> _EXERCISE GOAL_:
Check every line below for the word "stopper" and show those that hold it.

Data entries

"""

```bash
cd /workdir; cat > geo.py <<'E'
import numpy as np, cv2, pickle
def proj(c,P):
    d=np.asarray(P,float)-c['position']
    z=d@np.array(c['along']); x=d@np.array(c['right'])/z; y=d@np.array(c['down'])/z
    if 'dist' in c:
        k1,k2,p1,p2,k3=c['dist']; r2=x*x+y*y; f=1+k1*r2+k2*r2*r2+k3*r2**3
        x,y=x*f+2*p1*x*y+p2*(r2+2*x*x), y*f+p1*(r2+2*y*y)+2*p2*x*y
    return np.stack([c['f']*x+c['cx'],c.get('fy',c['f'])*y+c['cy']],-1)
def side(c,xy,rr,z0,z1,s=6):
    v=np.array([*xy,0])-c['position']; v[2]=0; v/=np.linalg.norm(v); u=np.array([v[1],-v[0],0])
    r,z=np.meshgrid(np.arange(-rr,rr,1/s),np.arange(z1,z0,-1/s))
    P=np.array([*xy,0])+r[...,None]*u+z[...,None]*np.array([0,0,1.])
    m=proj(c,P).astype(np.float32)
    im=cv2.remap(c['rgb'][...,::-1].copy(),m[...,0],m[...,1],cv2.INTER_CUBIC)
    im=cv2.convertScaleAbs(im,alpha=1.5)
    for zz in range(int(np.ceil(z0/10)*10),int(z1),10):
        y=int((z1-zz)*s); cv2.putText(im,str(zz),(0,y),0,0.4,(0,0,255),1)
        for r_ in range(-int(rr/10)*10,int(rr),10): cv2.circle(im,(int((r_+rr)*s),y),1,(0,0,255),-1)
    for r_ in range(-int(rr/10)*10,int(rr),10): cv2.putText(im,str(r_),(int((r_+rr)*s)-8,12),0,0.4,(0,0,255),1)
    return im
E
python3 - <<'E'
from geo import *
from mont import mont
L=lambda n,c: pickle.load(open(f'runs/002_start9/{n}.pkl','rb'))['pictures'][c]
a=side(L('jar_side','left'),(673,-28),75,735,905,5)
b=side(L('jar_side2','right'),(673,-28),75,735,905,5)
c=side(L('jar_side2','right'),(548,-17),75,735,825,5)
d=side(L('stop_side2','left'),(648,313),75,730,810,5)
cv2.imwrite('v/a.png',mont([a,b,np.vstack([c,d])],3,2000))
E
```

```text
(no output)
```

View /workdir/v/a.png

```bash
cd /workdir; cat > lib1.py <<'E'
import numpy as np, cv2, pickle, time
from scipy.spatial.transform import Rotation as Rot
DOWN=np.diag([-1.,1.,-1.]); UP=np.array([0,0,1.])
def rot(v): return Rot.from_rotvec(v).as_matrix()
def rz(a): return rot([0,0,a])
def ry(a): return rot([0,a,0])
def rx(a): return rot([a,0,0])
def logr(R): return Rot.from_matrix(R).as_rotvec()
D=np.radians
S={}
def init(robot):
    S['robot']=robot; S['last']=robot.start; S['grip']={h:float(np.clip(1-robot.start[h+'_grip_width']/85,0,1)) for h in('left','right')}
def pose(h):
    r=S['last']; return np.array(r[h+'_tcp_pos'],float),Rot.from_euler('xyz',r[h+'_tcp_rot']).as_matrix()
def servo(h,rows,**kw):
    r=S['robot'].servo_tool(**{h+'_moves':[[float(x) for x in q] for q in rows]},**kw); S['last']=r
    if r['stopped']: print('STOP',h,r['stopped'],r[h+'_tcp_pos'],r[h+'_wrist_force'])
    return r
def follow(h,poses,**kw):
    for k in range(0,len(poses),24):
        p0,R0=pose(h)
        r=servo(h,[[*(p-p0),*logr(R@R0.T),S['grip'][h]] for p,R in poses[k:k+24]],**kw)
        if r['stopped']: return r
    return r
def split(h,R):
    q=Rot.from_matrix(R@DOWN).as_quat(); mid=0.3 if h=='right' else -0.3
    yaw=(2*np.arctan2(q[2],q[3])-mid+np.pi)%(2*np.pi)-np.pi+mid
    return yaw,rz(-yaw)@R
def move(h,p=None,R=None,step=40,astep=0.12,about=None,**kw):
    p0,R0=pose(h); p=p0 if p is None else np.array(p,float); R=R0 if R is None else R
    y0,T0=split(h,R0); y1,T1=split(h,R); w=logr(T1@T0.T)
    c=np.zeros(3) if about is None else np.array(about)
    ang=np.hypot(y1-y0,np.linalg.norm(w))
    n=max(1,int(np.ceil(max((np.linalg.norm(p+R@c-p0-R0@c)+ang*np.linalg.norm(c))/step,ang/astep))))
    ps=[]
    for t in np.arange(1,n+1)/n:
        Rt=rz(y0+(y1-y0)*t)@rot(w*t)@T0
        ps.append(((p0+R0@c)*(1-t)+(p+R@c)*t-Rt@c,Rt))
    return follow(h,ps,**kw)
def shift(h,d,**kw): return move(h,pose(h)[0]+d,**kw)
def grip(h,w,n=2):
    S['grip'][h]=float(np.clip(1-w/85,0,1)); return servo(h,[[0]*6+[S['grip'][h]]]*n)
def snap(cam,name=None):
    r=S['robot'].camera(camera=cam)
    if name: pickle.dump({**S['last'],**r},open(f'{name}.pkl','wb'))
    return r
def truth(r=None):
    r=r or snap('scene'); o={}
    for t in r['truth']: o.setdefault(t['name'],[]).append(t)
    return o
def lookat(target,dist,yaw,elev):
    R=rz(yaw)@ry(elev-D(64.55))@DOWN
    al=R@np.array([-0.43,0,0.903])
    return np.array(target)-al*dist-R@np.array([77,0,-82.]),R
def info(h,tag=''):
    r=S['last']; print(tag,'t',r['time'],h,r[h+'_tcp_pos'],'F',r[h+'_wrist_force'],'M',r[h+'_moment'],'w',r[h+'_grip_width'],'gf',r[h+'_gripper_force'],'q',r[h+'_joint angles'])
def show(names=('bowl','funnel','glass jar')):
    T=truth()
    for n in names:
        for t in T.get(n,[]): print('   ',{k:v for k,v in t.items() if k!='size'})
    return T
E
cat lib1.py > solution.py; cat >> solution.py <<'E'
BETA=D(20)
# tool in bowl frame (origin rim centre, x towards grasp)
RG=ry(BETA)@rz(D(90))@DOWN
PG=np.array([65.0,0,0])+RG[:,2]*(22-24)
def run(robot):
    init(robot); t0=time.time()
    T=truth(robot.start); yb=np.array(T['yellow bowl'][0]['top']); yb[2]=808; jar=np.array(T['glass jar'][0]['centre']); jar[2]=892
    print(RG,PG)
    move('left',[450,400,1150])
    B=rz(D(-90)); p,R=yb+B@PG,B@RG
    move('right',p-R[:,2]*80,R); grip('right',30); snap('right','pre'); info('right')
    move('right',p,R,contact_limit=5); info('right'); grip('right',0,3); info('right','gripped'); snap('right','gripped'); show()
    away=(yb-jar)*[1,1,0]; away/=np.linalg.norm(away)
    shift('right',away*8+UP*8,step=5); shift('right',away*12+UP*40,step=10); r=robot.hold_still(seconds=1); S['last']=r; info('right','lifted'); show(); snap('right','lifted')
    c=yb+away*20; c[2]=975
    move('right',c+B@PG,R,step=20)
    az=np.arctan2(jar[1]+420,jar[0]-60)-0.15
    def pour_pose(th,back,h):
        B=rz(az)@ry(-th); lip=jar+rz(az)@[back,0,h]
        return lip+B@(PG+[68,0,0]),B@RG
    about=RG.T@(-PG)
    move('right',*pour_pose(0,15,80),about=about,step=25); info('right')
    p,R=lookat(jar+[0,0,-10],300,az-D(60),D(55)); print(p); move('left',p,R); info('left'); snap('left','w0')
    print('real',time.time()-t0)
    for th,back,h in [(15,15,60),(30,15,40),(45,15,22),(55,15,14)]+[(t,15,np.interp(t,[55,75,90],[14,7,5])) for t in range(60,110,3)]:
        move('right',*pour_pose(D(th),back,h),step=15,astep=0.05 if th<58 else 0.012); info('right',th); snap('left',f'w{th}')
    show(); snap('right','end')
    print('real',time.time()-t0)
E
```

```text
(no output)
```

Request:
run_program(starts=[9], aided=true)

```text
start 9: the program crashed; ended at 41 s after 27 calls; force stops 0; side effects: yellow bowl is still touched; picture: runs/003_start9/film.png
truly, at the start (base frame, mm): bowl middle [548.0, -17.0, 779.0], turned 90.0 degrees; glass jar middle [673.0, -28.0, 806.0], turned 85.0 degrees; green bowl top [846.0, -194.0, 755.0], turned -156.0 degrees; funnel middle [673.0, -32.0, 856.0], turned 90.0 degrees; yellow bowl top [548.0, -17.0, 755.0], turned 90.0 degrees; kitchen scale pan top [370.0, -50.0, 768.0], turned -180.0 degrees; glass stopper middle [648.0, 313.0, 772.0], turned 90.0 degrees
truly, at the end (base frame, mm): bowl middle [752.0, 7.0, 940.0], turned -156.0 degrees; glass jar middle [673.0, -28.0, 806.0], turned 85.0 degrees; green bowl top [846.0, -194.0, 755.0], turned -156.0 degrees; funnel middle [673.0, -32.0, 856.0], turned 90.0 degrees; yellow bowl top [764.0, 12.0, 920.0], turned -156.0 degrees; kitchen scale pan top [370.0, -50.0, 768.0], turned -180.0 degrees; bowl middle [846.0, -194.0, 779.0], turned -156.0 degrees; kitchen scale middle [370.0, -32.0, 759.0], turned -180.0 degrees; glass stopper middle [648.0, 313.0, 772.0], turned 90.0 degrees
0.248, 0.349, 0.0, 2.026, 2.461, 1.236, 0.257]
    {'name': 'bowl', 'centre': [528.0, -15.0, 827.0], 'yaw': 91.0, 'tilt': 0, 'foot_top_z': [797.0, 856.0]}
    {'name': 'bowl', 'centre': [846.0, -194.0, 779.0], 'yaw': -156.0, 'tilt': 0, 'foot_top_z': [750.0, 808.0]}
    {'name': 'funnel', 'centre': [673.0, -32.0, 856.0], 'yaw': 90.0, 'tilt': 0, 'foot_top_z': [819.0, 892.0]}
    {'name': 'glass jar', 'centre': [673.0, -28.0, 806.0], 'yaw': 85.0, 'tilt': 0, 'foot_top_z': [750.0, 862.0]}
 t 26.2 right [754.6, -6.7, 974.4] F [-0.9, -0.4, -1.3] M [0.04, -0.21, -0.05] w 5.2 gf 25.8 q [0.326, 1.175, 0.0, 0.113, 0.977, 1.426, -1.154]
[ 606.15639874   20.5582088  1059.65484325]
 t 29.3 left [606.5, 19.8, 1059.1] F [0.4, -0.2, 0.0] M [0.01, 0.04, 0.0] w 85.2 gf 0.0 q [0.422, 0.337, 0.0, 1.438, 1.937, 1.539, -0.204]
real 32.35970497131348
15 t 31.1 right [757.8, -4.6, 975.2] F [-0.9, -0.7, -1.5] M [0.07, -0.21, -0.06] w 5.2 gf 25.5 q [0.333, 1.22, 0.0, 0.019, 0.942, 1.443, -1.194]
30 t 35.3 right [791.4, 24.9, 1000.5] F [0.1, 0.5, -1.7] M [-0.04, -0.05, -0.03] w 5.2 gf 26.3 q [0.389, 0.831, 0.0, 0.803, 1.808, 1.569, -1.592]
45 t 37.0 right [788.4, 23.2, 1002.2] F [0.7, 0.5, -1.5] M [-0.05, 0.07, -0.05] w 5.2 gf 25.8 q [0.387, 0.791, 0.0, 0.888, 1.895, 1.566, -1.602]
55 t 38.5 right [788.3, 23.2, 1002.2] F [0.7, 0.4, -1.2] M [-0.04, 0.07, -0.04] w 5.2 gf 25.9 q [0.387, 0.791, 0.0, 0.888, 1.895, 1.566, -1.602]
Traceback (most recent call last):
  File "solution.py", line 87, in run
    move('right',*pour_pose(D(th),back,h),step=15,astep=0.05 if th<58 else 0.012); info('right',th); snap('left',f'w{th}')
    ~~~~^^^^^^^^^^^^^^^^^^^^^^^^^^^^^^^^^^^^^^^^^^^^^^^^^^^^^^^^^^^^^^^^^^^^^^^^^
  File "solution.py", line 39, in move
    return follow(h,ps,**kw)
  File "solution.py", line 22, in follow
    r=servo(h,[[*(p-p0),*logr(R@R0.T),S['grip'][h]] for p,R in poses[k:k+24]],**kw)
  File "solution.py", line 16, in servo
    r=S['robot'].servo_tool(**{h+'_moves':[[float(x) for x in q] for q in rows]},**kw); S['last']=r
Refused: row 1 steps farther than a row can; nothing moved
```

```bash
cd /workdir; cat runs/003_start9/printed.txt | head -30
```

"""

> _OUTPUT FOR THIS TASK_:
truly, at the start (base frame, mm): bowl middle [548.0, -17.0, 779.0], turned 90.0 degrees; glass jar middle [673.0, -28.0, 806.0], turned 85.0 degrees; green bowl top [846.0, -194.0, 755.0], turned -156.0 degrees; funnel middle [673.0, -32.0, 856.0], turned 90.0 degrees; yellow bowl top [548.0, -17.0, 755.0], turned 90.0 degrees; kitchen scale pan top [370.0, -50.0, 768.0], turned -180.0 degrees; glass stopper middle [648.0, 313.0, 772.0], turned 90.0 degrees
truly, at the end (base frame, mm): bowl middle [752.0, 7.0, 940.0], turned -156.0 degrees; glass jar middle [673.0, -28.0, 806.0], turned 85.0 degrees; green bowl top [846.0, -194.0, 755.0], turned -156.0 degrees; funnel middle [673.0, -32.0, 856.0], turned 90.0 degrees; yellow bowl top [764.0, 12.0, 920.0], turned -156.0 degrees; kitchen scale pan top [370.0, -50.0, 768.0], turned -180.0 degrees; bowl middle [846.0, -194.0, 779.0], turned -156.0 degrees; kitchen scale middle [370.0, -32.0, 759.0], turned -180.0 degrees; glass stopper middle [648.0, 313.0, 772.0], turned 90.0 degrees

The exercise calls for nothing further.